UNC-6/Netrin is an evolutionarily conserved, secretory axon guidance molecule. In Caenorhabditis elegans, UNC-6 provides positional information to the axons of developing neurons, probably by establishing a concentration gradient from the ventral to the dorsal side of the animal. Although the proper localization of UNC-6 is important for accurate neuronal network formation, little is known about how its localization is regulated. Here, to examine the localization mechanism for UNC-6, we generated C. elegans expressing UNC-6 tagged with the fluorescent protein Venus and identified 13 genes, which are involved in the cellular localization of VenusUNC-6. For example, in unc-51, unc-14, and unc-104 mutants, the neurons showed an abnormal accumulation of VenusUNC-6 in the cell body and less than normal level of VenusUNC-6 in the axon. An aberrant accumulation of VenusUNC-6 in muscle cells was seen in unc-18 and unc-68 mutants. unc-51, unc-14, and unc-104 mutants also showed defects in the guidance of dorso-ventral axons, suggesting that the abnormal localization of UNC-6 disturbed the positional information it provides.

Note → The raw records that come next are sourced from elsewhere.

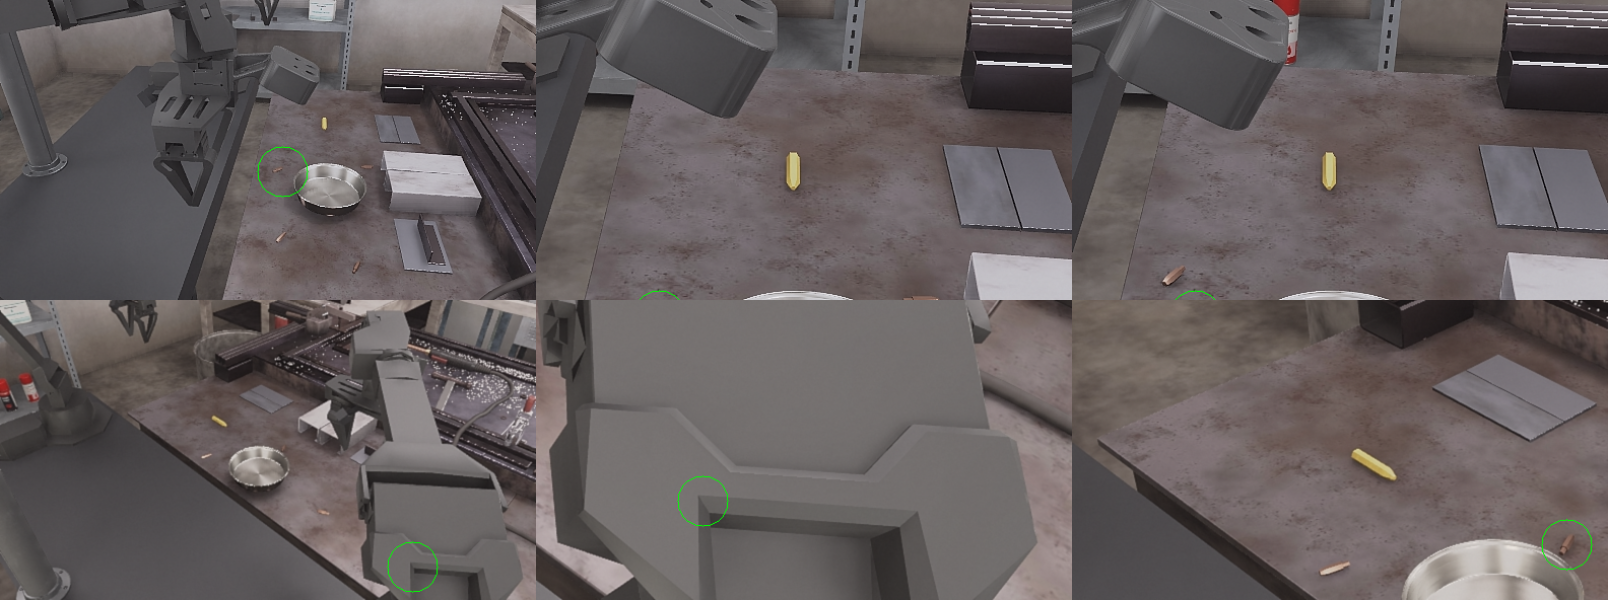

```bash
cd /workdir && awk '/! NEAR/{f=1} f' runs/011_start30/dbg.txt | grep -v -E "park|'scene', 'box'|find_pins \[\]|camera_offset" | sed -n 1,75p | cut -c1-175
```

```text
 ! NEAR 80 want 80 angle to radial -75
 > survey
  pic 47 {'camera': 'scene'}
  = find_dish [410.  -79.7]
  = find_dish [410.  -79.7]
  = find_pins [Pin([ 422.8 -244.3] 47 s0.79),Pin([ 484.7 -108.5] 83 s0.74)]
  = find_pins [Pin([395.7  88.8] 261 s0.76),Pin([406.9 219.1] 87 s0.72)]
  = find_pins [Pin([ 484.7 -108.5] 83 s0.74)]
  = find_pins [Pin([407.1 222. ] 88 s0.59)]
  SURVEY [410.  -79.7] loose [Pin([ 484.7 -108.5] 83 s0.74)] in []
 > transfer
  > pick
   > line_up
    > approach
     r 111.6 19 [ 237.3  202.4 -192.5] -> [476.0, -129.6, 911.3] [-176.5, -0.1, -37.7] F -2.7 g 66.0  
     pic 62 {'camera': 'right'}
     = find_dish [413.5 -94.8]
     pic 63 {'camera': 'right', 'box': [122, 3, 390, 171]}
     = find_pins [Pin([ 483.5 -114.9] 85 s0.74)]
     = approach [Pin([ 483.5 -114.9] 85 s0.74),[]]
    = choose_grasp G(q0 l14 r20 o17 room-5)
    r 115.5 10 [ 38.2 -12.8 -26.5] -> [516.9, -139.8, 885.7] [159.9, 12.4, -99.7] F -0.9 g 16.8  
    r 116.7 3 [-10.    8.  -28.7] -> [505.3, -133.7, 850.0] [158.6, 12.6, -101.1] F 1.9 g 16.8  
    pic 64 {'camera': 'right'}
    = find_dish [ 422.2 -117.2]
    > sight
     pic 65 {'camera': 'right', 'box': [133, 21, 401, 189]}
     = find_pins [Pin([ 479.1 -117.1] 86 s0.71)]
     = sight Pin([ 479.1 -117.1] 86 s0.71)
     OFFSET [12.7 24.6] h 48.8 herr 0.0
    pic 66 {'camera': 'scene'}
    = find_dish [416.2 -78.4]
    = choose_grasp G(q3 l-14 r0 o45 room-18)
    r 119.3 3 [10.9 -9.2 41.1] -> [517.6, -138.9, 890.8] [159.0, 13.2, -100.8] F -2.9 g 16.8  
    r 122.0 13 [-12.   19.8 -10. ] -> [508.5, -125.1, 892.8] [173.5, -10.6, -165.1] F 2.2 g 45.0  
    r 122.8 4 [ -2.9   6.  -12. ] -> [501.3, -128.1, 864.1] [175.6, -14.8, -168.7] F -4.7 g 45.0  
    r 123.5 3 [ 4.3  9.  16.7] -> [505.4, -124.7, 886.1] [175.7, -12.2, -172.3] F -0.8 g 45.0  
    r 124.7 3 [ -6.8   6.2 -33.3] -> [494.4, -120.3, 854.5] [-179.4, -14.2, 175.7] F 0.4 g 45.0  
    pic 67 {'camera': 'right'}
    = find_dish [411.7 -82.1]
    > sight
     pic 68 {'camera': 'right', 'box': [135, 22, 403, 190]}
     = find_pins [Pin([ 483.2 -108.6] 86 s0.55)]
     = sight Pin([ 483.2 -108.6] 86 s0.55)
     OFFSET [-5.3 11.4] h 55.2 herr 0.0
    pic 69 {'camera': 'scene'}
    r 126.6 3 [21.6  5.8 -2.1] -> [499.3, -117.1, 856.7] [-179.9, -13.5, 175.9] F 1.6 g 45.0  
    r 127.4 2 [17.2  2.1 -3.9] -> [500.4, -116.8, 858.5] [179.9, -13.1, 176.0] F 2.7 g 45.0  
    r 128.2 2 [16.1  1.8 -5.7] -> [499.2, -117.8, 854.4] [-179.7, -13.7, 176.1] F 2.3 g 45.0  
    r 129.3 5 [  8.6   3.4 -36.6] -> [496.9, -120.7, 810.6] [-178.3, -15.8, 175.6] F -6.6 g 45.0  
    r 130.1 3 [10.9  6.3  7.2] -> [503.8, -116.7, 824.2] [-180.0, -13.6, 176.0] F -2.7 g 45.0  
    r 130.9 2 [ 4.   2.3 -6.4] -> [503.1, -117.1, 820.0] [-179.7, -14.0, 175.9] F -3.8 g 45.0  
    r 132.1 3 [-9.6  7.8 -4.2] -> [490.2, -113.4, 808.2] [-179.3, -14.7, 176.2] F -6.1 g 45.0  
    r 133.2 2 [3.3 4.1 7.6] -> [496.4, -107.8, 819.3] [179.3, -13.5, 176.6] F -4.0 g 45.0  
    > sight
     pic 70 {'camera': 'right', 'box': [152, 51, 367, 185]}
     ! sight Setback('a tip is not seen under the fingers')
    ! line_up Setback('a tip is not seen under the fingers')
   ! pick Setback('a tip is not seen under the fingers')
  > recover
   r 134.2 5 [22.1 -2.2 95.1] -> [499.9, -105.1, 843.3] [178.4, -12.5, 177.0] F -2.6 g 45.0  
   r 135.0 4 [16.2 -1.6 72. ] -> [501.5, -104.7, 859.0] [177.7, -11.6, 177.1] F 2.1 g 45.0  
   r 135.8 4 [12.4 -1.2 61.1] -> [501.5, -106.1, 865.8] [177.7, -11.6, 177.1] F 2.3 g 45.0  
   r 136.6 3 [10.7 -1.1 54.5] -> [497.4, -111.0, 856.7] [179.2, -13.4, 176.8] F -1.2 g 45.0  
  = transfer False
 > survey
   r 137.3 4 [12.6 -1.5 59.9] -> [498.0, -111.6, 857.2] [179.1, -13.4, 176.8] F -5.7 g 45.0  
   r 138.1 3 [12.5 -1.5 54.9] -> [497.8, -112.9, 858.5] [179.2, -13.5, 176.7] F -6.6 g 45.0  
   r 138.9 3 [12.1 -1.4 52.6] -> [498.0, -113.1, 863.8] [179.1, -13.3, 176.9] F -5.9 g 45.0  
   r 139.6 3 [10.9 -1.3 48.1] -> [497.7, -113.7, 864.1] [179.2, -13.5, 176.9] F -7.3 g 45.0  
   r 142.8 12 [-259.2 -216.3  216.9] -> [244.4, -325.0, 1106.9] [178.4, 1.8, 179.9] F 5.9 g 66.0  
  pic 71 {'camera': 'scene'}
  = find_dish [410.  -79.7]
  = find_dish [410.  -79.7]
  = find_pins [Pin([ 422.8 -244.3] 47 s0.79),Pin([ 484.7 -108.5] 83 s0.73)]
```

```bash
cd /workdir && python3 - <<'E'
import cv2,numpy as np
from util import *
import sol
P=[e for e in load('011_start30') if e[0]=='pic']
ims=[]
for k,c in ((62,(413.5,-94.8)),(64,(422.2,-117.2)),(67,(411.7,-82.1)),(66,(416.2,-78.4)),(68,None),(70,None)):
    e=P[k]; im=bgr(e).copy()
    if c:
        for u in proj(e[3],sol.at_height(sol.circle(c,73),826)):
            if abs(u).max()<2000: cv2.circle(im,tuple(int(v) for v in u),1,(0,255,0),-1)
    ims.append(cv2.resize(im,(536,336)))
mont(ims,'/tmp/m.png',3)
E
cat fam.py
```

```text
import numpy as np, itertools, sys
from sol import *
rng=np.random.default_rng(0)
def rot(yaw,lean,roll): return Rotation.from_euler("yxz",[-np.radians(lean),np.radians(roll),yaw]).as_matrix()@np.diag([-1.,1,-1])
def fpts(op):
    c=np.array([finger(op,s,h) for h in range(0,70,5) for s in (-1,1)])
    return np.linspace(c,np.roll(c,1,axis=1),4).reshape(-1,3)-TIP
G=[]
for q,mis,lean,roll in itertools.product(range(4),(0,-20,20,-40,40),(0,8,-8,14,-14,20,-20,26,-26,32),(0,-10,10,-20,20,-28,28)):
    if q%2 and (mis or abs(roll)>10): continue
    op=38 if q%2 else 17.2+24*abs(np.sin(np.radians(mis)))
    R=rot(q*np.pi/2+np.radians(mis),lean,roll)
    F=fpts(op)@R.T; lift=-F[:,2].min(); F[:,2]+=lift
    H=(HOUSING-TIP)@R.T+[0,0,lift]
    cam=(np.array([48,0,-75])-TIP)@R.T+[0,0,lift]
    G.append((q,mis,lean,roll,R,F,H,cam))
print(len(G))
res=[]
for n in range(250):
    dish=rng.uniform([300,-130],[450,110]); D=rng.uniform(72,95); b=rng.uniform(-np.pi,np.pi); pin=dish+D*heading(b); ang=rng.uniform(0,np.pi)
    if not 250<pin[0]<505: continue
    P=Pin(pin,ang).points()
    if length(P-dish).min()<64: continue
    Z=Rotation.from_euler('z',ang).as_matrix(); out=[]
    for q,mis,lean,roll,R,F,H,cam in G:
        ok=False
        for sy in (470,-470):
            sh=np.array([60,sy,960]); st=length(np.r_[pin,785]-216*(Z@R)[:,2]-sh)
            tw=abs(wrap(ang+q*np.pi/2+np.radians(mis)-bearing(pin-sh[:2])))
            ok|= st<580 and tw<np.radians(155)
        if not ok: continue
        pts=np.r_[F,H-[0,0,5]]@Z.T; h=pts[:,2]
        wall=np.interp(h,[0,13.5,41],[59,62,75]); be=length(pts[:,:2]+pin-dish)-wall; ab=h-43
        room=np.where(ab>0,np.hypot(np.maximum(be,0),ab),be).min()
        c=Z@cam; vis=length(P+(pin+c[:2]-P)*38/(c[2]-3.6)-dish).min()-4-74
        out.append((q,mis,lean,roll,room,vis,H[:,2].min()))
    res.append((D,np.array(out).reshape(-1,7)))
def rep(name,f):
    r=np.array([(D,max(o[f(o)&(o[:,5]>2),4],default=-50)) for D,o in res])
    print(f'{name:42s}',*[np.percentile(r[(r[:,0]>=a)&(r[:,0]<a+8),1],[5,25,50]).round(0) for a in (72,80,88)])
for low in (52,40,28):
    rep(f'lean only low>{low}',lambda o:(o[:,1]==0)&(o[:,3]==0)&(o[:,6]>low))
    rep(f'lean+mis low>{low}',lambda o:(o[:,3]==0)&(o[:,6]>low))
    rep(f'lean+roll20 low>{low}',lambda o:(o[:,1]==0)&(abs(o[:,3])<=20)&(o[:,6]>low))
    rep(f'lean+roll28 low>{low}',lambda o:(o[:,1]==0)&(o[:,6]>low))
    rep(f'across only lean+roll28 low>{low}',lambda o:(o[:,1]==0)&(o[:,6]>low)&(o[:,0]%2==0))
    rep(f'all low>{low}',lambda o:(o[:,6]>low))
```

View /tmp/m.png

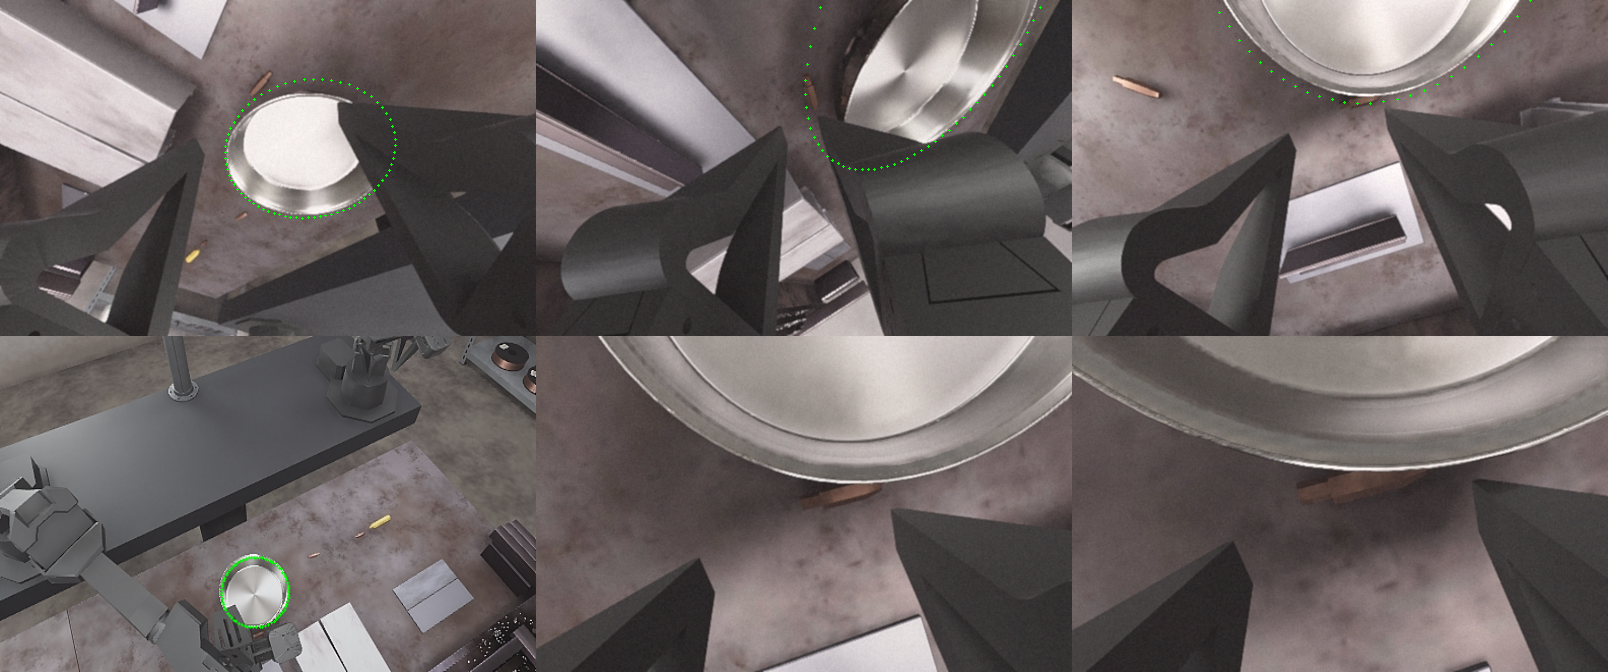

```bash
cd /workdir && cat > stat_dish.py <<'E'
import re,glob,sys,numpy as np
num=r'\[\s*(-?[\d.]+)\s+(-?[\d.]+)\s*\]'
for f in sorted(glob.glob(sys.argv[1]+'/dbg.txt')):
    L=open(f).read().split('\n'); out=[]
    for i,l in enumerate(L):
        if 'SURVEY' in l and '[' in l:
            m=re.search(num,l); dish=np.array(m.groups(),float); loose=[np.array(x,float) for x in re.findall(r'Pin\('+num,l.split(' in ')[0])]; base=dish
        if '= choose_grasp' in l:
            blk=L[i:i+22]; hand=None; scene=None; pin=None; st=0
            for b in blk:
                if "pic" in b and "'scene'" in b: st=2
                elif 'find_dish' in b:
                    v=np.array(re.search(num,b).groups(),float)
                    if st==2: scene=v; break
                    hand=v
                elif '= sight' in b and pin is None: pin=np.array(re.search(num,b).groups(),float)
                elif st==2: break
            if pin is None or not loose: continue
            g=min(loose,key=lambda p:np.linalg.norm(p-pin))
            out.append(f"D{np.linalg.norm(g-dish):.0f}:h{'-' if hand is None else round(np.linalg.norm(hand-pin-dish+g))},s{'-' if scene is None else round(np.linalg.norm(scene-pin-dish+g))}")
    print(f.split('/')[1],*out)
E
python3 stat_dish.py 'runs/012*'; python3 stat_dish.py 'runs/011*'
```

We propose that these genes regulate the process of UNC-6 secretion: expression, maturation, sorting, transport, or exocytosis. Our findings provide novel insight into the localization mechanism of the axon guidance molecule UNC-6/Netrin.

Figure 1.—

Expression of Venus∷UNC-6 in living C. elegans. An L4 worm. Right lateral view, anterior is to the right. (A) Expression of Venus∷UNC-6. (B) DIC image of the same worm. Bar, 50 μm. As described previously (Wadsworth et al. 1996), ventral neurons expressed Venus∷UNC-6 (magenta arrows). In addition, ventral muscle (magenta arrowheads), dorsal muscle (white arrowheads), and vulval cells (magenta circle) expressed Venus∷UNC-6. Venus∷UNC-6 expressed by the ventral muscle in the central part of the worm is not visible, because the intensity of the Venus∷UNC-6 in these cells was very low.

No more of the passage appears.